Wir konnten nicht einfach halbherzig das Kartell stürmen. Es hatte einen ganzen Tag weiterer Planung gedauert, bis wir bereit waren. Glücklicherweise hatten die El Paso Raiders bereits alle Hebel in Bewegung gesetzt, als Bishop und ich noch unterwegs zu ihnen gewesen waren. Sie hatten eine Menge Verbündete, die uns mit Informationen versorgten. Ihr Besprechungszimmer wirkte mehr wie ein Kriegsstrategieraum im Pentagon, als wir über Landkarten hingen, Fotos der Gegend studierten und Ausdrucke von Google Earth. Wir lernten daraus, dass Mendoza einen relativ kleinen Handel aufzog. Nie hatte er mehr als fünf oder sechs Mädchen im Lager. Deswegen hatte er weniger als zehn Mann auf dem Gelände stationiert. Mit unserer Gruppe aus neun Leuten war das Verhältnis recht ausgeglichen.

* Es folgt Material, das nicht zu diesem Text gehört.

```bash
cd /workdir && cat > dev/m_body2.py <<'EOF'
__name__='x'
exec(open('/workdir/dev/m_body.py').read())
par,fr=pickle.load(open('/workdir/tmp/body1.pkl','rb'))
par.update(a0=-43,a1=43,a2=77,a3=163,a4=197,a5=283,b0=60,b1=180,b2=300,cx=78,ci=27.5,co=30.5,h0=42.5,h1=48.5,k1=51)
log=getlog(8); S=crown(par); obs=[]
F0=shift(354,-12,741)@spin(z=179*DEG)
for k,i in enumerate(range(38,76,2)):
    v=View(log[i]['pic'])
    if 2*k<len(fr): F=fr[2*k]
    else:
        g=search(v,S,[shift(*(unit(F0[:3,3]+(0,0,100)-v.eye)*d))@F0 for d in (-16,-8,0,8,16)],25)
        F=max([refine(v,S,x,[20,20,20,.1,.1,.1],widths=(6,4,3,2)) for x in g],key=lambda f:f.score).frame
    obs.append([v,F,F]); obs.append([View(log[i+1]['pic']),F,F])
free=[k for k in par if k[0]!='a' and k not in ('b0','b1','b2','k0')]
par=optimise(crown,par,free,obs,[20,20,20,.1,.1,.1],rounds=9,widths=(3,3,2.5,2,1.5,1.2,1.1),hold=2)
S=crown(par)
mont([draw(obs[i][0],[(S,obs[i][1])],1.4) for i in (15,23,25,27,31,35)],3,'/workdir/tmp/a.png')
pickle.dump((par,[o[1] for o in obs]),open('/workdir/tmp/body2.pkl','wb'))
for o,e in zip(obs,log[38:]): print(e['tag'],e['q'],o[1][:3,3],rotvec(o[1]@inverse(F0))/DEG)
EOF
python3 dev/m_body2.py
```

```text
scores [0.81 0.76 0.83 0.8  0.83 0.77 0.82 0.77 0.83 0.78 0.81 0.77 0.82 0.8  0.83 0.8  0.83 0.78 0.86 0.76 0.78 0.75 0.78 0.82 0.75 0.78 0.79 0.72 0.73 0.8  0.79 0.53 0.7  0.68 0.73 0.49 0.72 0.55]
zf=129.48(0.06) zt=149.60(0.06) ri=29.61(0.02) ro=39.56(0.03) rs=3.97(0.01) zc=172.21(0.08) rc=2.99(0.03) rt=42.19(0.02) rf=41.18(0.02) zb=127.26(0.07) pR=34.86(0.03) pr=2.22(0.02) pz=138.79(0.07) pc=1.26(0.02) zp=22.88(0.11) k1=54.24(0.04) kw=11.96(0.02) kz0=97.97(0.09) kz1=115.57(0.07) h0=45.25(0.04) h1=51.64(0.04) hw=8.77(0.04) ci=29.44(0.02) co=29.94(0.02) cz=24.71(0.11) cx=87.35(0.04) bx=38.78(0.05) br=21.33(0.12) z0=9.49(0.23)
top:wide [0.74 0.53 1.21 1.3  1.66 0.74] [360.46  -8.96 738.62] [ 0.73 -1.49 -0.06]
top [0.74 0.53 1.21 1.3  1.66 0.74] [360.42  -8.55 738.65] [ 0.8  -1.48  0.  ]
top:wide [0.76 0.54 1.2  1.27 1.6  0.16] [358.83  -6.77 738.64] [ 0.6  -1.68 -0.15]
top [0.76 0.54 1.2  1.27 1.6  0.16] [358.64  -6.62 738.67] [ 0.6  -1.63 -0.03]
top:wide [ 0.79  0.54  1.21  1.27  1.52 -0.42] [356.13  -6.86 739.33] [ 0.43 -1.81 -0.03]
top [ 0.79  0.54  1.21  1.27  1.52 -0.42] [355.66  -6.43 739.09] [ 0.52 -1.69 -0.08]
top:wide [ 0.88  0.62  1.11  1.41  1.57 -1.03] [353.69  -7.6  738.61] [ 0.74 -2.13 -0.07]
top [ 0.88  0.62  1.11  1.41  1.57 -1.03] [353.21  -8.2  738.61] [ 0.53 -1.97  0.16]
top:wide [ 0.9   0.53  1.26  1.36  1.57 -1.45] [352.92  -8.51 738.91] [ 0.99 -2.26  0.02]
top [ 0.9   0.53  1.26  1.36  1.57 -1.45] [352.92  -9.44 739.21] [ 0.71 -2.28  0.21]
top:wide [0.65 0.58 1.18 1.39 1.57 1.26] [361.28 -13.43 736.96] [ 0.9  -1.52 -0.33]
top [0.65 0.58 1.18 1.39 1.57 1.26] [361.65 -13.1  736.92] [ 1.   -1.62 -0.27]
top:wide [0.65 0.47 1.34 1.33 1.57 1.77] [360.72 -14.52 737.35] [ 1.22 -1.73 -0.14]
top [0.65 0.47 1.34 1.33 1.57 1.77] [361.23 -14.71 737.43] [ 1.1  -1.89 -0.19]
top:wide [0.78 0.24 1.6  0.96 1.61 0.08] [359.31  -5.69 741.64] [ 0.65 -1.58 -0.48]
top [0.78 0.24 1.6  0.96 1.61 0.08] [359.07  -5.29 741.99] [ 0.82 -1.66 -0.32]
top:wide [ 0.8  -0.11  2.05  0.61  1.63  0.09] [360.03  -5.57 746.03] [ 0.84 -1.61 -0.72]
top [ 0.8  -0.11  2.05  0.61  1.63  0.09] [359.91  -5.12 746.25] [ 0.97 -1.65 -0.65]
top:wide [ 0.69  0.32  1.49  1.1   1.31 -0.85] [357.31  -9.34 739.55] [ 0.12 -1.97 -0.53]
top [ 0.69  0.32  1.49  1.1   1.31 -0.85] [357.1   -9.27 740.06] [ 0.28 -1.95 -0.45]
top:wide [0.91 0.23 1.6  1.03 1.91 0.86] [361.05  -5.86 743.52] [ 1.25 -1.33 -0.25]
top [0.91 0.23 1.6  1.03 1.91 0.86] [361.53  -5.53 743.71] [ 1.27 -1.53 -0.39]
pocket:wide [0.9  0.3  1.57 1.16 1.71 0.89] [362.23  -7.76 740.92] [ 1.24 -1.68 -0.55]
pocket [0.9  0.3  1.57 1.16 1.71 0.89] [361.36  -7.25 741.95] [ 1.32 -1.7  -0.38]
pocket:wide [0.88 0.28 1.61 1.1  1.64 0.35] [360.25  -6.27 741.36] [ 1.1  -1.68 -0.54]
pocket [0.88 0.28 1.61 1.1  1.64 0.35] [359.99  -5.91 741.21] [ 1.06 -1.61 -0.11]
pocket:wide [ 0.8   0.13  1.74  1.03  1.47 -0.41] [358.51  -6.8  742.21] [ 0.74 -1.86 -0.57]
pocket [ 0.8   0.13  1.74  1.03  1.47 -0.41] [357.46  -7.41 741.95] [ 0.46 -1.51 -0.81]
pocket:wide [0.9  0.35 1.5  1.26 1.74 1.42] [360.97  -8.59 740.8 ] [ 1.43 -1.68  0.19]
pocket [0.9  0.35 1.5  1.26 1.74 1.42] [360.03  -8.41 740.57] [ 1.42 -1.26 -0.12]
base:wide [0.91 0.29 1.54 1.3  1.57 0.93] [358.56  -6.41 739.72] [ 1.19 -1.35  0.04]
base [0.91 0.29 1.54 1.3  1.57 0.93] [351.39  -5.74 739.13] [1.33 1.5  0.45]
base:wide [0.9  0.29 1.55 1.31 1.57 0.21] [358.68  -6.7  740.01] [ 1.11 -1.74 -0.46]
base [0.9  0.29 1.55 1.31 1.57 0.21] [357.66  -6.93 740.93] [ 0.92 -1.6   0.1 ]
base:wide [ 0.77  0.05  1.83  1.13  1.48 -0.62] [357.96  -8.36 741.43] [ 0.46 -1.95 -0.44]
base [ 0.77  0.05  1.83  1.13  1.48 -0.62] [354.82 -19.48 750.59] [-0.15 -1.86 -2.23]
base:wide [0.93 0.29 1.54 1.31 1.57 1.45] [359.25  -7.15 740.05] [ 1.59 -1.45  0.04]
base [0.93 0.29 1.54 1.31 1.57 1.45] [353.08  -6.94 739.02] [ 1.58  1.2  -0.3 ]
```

Der Standort von Mendozas Sklavencamp lag ungefähr fünfzig Meilen von jeglicher Zivilisation entfernt.
Die Schotterstraße, auf der wir uns befanden, schien sich ewig in die endlose Wüste zu erstrecken. Direkt hinter uns folgten uns noch zwei identische, schwarz verkleidete Vans. In dem einen waren die restlichen Teammitglieder und in dem anderen genug Sprengstoff, um das verkabelte Stahltor von Mendozas Camp in die Luft zu jagen.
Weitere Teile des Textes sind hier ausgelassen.